森のバカンス

森のバカンス

小川糸

出版社:幻冬舎 出版年月日:2026/02/05

幻冬舎 | 2026/02/05

2.67
本棚登録:5人

みんなの感想

感想

森での一年間の暮らしを綴ったこのエッセイ、読んでいて思わず自分の生活を見つめ直させられました。フリーランスという働き方をしていると、どうしても都市的で効率重視のリズムに支配されてしまうんですよね。 この本に描かれているのは、自然の季節の移ろいに寄り添いながら、その時々にできることを丁寧にやっていく。そういう当たり前だけど、実行するのは難しい生活へのアプローチです。春の庭仕事から冬の星空観測まで、各季節での過ごし方がとても素敵に紡ぎ出されています。 愛犬との時間が随所に描かれているのも良くて、生き物との共生を通じた静かな幸福感が伝わってきます。
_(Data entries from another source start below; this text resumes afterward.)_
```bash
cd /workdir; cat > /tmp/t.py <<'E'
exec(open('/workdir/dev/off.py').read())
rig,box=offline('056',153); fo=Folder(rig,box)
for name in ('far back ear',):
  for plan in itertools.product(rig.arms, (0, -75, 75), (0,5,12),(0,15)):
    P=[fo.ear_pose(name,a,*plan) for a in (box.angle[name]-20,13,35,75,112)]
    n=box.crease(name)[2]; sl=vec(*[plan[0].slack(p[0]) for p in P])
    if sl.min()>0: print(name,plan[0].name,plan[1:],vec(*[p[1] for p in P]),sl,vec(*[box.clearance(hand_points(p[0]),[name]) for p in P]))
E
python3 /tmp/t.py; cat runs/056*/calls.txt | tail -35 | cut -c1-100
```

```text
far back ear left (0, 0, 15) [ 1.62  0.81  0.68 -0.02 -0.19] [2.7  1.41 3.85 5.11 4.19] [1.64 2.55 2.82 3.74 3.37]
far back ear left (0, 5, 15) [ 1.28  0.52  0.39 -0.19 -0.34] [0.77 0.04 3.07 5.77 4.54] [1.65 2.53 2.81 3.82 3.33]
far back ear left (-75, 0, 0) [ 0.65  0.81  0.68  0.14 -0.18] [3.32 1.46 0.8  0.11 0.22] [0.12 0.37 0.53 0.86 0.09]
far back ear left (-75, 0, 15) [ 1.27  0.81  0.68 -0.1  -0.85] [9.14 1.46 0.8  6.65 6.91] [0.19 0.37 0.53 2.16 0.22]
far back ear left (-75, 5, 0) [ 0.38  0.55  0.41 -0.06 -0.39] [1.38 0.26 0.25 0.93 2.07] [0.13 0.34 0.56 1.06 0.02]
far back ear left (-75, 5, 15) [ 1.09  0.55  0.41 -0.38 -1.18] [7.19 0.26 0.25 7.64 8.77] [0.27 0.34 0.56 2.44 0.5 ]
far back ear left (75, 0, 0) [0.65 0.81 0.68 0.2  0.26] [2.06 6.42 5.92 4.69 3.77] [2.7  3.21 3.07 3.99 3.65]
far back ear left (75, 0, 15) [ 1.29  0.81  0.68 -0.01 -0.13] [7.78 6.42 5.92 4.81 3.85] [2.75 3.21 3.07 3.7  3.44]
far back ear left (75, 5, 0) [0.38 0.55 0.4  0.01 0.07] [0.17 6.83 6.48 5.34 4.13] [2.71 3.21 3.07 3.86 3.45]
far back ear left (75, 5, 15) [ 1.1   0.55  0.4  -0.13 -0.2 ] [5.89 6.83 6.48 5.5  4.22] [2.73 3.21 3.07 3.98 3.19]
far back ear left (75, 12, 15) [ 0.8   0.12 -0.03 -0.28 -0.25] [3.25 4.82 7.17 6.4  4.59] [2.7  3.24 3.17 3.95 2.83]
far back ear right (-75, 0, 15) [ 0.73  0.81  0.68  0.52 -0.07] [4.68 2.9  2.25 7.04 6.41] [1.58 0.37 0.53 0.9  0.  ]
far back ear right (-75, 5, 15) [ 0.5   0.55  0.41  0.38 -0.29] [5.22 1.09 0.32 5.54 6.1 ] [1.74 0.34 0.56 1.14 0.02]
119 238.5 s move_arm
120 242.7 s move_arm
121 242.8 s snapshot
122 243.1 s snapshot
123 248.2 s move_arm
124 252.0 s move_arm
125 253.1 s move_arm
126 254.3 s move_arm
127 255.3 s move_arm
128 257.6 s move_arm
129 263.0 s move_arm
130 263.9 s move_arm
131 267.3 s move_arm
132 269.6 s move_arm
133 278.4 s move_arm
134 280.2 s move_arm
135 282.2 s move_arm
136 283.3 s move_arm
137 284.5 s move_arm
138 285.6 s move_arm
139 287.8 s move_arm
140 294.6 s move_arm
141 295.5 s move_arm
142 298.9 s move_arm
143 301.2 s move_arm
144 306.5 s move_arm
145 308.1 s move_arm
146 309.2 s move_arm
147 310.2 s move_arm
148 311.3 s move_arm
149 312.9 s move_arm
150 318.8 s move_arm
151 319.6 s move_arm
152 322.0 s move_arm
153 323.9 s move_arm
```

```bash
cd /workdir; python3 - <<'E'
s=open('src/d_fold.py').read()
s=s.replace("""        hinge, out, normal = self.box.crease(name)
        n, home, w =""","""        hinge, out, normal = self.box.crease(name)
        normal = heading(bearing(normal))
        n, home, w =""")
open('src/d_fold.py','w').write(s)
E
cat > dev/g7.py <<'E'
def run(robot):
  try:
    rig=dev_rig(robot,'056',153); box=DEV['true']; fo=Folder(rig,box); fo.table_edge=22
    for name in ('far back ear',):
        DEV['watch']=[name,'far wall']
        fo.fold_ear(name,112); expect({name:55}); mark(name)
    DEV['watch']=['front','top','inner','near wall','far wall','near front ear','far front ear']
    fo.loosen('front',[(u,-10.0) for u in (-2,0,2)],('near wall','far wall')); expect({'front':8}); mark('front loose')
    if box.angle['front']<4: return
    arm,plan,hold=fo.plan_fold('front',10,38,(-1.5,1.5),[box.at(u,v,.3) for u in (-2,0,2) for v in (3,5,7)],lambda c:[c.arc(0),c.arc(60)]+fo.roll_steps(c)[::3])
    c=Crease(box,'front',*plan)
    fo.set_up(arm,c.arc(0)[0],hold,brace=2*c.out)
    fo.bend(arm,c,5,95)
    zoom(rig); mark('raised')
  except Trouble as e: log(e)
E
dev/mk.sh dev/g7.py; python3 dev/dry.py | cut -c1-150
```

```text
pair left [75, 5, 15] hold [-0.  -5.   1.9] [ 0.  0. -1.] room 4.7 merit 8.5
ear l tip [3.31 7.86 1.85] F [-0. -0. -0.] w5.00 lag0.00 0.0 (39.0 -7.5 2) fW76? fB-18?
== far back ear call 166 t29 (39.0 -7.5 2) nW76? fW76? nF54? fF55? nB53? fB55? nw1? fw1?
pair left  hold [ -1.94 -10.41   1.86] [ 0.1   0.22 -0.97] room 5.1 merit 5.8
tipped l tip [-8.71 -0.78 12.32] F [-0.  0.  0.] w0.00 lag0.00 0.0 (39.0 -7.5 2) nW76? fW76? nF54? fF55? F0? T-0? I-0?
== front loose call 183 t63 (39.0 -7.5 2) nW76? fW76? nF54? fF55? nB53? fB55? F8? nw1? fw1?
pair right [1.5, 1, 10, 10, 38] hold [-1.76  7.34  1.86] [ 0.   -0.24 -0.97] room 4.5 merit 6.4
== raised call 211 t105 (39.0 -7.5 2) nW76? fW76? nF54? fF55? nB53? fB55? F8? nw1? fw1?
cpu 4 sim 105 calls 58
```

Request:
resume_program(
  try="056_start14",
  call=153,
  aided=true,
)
派手さはないけれど、本当に満たされた日々って、こういうことなんだろうなって。 完璧に真似することはできなくても、このくらいのペースで生きるって悪くないな、と気づかせてくれる一冊。気軽に読めるエッセイとしても、人生を少し変えるきっかけとしても、おすすめできます。

感想

森での1年間を綴ったエッセイ。四季折々の暮らしが丁寧に描かれていて、読んでいてなかなか心地よい。庭仕事から天体観測まで、自然と向き合う日々の充実感が伝わってくるし、愛犬との関係性もいい味出してる。 ただね、正直なところ「あ、いいな」で終わってしまう感じ。もちろんそれが悪いわけじゃないんだけど、読んでて心を揺さぶられるような瞬間がなかった。森での暮らしって確かに素敵だと思うけど、やっぱりちょっと遠い世界というか。エンジニアの日常とは別の次元の話として楽しむ感じになっちゃった。 文章は読みやすくて、短編集みたいに気軽に読めるのはいい。仕事の休憩時間にぱっと開いて、「こんな暮らしもあるのか」ってボーッと考えるのに向いてる。週末の朝とか、時間に余裕があるときにちょうどいい一冊。特別な感動はないけど、それなりに楽しめるエッセイとしては及第点かな。